Local Historic Landmarks


Maximo Beach Archaeological Site
Maximo Park
HPC #91-05, Designated January 1992

The Maximo Beach archaeological site is one of the few large shell middens remaining in St. Petersburg. The site was occupied during the Paleo-Indian through the Spanish Contact periods, roughly 12,000 BP (Before Present) to 1528 AD. The Maximo Beach site consists of large shell midden deposits that date from the late Archaic through the Spanish Contact period. Artifacts dating to the Paleo-Indian and Early Archaic periods (10,000-5,000 BP) have also been found along the beach and in the offshore mudflats by collectors. These Paleo-Indian sites have become inundated by rising sea levels over the past 8,000 years and presently lie beneath the water of Boca Ciega Bay. During its later occupation in the Safety Harbor Period (AD 1000 to 1500) this site was probably related to the larger and extremely significant mound and midden temple complex at Maximo Point. Most of the known archaeological sites in the Central peninsula gulf coast region occur at points where streams enter the Gulf of Mexico. There, the- Indians could take advantage of several ecological niches within a short distance. Although agriculture may have been practiced, fish, shellfish and upland game were the major items of subsistence. It should be noted that it is certain that after glacial times the rise of the relative level of the gulf has drowned many sites, which now lie offshore.

Sherds (fragments) of Spanish olive jars (majolica) have also been found by collectors along Maximo Beach. These sherds are probably from the mid-nineteenth century homestead of Antonio Maximo Hernandez, reputedly the first white settler on the Peninsula. Maximo was a fisherman, businessman, guide, landowner and fishing guide for soldiers at Fort Brooke near the mouth of the Hillsborough River. He also took soldiers to Egmont Key in search of turtle eggs and aided the Army during the Second Seminole War. For this service he was reportedly given a land grant at Frenchman's Creek in 1842 after he provided assistance to Robert E. Lee when he and his troops came through the area looking for Seminole Indians. Lee took on Maximo as his scout and was led up the Caloosahatchee River, an effort leading to Lee’s commendation of Maximo to the War Department. Maximo originally was to be assigned 160 acres as a land grant under the Armed Occupation Act, which stipulated settlers would be granted 160 acres if they built habitable homes, cleared at least five acre of land, planted crops and agreed to bear arms against the Indians.

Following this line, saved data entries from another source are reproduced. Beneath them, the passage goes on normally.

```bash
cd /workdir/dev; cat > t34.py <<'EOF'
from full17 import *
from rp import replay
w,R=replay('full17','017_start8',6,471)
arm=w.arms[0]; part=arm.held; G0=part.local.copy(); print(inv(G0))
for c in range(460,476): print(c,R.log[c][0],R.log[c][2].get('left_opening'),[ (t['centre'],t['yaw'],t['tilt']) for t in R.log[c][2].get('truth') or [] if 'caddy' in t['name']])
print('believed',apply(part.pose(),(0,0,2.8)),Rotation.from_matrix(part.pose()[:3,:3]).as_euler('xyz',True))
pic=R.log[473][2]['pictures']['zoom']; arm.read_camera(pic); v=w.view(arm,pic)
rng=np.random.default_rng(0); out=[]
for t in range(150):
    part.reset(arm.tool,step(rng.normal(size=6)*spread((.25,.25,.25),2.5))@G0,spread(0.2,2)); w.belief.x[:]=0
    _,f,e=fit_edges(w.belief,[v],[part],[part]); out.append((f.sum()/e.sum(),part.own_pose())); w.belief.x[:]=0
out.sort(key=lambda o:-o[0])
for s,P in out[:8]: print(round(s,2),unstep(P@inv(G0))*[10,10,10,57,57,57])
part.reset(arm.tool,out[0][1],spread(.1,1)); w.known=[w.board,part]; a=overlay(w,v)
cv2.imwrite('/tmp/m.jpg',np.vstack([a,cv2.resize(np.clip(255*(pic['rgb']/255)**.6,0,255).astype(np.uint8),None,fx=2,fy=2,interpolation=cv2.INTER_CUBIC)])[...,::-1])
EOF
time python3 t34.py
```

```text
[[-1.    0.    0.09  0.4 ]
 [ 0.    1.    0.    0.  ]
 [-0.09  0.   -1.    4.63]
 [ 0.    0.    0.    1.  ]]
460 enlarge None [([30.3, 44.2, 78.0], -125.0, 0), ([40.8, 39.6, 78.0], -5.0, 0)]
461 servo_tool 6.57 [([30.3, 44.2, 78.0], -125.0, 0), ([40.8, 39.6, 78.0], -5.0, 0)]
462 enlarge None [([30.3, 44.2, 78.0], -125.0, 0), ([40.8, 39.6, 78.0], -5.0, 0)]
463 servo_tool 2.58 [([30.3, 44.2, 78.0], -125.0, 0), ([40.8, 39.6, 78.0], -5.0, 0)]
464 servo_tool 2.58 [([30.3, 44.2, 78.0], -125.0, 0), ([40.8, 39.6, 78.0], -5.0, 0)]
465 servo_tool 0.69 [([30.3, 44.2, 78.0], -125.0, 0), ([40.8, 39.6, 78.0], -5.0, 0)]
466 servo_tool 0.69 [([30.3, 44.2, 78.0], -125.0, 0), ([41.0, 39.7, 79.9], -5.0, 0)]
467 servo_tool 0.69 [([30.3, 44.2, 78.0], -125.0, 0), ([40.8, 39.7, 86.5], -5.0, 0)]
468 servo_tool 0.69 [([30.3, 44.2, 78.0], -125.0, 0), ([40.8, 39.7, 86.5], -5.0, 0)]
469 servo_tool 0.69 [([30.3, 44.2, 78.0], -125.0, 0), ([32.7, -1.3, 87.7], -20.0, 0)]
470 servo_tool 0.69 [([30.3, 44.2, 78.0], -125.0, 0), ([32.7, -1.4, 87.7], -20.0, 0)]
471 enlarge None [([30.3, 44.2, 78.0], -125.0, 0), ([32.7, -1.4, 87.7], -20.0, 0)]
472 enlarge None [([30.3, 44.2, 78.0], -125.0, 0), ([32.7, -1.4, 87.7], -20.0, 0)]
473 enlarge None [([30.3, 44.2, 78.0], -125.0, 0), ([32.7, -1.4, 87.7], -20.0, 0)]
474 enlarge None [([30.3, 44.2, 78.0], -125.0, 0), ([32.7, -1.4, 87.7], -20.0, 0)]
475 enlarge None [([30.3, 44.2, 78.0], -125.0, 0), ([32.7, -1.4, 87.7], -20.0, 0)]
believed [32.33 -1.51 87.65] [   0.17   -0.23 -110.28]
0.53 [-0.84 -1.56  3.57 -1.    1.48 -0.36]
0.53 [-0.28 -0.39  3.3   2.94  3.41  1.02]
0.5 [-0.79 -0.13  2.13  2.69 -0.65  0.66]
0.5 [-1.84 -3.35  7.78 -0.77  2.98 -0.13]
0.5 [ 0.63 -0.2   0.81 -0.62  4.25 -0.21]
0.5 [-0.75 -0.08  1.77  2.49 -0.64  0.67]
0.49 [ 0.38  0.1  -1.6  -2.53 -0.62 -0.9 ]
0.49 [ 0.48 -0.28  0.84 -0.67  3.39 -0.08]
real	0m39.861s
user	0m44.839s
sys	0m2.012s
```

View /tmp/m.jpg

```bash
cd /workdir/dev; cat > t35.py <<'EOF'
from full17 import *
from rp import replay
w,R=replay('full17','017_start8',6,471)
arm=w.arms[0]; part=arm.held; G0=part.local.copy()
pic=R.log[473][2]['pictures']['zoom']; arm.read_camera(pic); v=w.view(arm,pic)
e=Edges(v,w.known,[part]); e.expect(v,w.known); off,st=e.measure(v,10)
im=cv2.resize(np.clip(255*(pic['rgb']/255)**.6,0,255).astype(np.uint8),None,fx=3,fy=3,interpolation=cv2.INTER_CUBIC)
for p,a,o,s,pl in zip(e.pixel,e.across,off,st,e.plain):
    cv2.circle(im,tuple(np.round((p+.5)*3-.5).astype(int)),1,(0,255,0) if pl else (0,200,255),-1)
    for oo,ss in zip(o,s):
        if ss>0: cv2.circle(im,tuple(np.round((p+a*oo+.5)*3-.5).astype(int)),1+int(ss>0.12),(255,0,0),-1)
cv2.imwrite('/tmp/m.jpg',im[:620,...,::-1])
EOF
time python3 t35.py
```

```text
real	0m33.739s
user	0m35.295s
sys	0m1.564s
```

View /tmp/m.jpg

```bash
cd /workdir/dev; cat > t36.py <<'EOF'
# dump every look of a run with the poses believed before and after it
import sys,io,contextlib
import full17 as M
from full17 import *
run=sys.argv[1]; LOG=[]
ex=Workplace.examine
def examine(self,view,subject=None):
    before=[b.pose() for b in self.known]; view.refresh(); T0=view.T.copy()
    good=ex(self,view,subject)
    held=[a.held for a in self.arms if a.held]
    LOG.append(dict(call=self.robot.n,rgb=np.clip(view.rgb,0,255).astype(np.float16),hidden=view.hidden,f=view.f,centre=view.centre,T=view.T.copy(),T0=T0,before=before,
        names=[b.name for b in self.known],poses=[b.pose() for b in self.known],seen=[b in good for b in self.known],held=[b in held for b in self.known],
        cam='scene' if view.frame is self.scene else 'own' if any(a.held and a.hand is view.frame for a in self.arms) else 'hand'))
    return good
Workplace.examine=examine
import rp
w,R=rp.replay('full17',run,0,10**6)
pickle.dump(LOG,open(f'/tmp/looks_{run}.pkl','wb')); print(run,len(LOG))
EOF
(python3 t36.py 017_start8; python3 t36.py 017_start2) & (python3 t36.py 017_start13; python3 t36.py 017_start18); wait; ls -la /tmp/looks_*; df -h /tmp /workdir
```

Maximo was the owner of a "fish rancho" on the lower end of Pinellas Point (then called Punta Pinal) and a supplier for the Cuban fish market, an occupation wiped out in the 1848 hurricane and thereby causing him to return to his native Havana, where he died. The original fish rancho remained in the hands of Maximo's widow, Dominga Gomez, until she sold it in the 1880s. Dominga later married a Frenchman who lent his nationality to the naming of Frenchman's Creek, on which the original Maximo land grant was sited. The land was eventually sold for unpaid taxes and became City property. A marker is located on the Eckerd College property to commemorate the first homestead in Pinellas County, although an 1840s plat map clearly shows Hernandez's homestead in Section 10, within the park boundaries. Thus the exact location of the original buildings may never be known.